Last year’s traditional Juneteenth celebrations had to be canceled or truncated due to COVID-19, and during this year’s planning, Esabella Bonner “wasn’t sure if there would be able to be a Juneteenth.” But the organizer of the Black Surf Club Santa Cruz persevered and the pandemic has waned. Sunday’s festivities at Cowell’s should attract a crowd.
Juneteenth is paddling out early this year.
To kick off the 2021 events on the theme of liberation, the Black Surf Club Santa Cruz has partnered with the Santa Cruz Juneteenth Committee to organize the Pre-Juneteenth Paddle-Out at Cowell Beach this Sunday — one week before Juneteenth itself.
Though she’s lived here 15 years, BSCSC founder Esabella Bonner’s first time paddling out past the shorebreak was just last year, when she participated in the paddle-outs organized in support of Black Lives following the murder of George Floyd and death of Tamario Smith.
She got past her trepidation because “it was an opportunity to remind people that there are Black people in this town — and they’d like to be a part of this. Last year, there were about 20 of us that were able to [paddle out] for the first time.”

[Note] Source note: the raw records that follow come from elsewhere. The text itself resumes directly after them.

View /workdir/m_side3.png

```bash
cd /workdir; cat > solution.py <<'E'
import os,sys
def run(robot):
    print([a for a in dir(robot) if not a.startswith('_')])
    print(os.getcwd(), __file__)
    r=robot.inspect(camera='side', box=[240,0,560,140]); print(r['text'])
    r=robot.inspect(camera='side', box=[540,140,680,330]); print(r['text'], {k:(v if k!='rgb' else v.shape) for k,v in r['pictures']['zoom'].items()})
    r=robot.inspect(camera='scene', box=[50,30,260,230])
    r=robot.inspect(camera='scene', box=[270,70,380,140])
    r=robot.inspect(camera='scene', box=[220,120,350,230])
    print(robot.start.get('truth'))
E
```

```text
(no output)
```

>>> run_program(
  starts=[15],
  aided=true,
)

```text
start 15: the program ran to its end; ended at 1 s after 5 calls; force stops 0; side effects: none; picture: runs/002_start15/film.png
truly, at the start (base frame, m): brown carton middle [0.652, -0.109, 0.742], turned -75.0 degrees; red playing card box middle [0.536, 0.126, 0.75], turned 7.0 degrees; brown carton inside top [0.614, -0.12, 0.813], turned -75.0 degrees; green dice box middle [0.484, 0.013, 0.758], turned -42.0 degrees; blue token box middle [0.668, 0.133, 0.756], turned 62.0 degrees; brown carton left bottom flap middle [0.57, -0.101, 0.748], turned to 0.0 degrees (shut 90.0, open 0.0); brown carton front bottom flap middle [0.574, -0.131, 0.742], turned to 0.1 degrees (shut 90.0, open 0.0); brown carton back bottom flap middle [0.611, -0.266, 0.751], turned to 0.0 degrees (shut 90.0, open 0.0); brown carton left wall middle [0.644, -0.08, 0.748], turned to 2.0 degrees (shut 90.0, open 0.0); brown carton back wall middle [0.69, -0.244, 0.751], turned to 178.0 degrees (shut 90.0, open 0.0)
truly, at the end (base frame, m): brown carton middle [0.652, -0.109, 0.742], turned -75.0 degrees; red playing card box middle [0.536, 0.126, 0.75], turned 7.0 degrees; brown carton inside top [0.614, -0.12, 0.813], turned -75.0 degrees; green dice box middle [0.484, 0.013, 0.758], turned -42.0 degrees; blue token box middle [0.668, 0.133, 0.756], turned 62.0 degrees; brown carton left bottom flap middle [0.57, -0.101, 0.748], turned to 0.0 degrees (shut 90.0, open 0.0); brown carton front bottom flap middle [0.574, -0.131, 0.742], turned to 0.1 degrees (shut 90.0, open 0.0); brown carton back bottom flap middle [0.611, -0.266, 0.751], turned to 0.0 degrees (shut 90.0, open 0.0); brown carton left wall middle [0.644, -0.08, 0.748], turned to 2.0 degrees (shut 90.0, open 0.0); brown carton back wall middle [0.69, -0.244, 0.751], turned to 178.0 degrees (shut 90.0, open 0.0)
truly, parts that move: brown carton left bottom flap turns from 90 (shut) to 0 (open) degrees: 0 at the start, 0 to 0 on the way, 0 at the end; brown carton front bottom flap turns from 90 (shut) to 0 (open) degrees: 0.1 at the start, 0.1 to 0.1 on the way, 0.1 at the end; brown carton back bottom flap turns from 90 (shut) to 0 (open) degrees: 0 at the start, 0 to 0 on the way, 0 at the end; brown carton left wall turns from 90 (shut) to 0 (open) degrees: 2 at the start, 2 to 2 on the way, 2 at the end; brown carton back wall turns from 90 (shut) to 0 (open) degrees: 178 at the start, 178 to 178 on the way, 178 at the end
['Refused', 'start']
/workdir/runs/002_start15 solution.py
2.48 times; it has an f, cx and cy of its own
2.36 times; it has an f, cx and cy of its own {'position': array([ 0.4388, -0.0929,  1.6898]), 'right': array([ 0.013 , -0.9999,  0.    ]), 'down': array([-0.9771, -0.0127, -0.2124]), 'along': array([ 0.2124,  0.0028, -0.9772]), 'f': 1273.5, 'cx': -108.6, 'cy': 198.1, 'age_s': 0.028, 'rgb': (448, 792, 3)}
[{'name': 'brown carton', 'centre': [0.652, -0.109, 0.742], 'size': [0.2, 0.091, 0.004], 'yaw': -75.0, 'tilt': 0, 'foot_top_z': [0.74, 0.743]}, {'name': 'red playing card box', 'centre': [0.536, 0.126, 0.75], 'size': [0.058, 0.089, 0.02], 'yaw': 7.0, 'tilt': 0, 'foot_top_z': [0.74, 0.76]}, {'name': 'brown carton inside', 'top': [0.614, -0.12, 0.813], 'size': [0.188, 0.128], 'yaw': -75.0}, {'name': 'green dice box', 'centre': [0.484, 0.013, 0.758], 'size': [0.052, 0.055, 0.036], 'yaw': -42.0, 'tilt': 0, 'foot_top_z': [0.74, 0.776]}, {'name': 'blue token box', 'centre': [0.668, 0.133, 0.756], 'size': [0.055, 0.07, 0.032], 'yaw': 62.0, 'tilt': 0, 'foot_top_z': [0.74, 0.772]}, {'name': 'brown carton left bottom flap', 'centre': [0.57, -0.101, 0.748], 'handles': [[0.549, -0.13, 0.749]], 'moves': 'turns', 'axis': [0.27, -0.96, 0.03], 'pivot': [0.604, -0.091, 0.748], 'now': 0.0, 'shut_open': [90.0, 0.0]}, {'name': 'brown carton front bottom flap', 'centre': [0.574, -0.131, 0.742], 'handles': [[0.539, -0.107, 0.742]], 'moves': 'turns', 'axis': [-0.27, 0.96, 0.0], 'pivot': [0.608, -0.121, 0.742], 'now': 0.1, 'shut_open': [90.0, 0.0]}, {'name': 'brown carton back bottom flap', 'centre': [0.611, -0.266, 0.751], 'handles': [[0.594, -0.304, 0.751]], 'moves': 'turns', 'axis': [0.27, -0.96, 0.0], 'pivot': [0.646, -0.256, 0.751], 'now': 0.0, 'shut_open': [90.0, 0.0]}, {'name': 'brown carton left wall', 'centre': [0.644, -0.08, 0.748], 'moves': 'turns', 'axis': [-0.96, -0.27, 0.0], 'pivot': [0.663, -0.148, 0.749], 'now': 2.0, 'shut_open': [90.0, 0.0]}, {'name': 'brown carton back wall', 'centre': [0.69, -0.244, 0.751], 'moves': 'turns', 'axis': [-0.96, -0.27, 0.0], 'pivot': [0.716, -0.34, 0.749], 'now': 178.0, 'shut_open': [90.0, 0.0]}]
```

The realization that BIPOC (Black, indigenous and people of color) individuals had been systematically excluded from the ocean and other spaces in nature led to the founding of Black Surf Club Santa Cruz, which provides equipment — wetsuits, boards — and lessons to BIPOC in the community.
“Things are less scary when you do them in community,” Bonner said. “I was like, ‘Let’s do it again,’ I spent the summer last year doing some organizing and trying to figure out how it was possible.”
Let’s just say she figured it out: BSCSC now has over 90 members.
Last year’s traditional Juneteenth celebrations had to be canceled or truncated due to COVID-19, and during this year’s planning, Bonner “wasn’t sure if there would be able to be a Juneteenth.”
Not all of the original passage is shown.